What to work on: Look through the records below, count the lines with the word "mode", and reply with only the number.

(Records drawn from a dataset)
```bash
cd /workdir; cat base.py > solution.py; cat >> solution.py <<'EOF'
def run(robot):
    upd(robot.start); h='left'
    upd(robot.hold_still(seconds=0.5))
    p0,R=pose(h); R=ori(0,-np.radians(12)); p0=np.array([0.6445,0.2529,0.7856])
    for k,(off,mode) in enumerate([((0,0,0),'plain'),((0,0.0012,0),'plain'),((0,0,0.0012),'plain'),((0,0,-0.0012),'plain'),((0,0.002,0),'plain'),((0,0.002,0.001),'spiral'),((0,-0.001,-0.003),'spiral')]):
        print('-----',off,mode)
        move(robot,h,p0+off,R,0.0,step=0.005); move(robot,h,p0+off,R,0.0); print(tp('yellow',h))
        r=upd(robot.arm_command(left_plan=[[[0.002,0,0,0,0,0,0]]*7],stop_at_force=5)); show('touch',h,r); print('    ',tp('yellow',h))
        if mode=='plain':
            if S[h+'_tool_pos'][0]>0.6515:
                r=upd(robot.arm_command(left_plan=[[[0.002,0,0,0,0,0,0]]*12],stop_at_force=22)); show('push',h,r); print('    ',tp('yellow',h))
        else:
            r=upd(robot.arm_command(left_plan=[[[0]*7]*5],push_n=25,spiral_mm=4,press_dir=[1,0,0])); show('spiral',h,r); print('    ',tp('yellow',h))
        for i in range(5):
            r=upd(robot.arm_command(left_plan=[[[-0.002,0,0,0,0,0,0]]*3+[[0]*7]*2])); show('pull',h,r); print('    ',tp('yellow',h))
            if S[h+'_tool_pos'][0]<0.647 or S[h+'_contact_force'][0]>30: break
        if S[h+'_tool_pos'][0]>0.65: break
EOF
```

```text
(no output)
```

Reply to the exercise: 3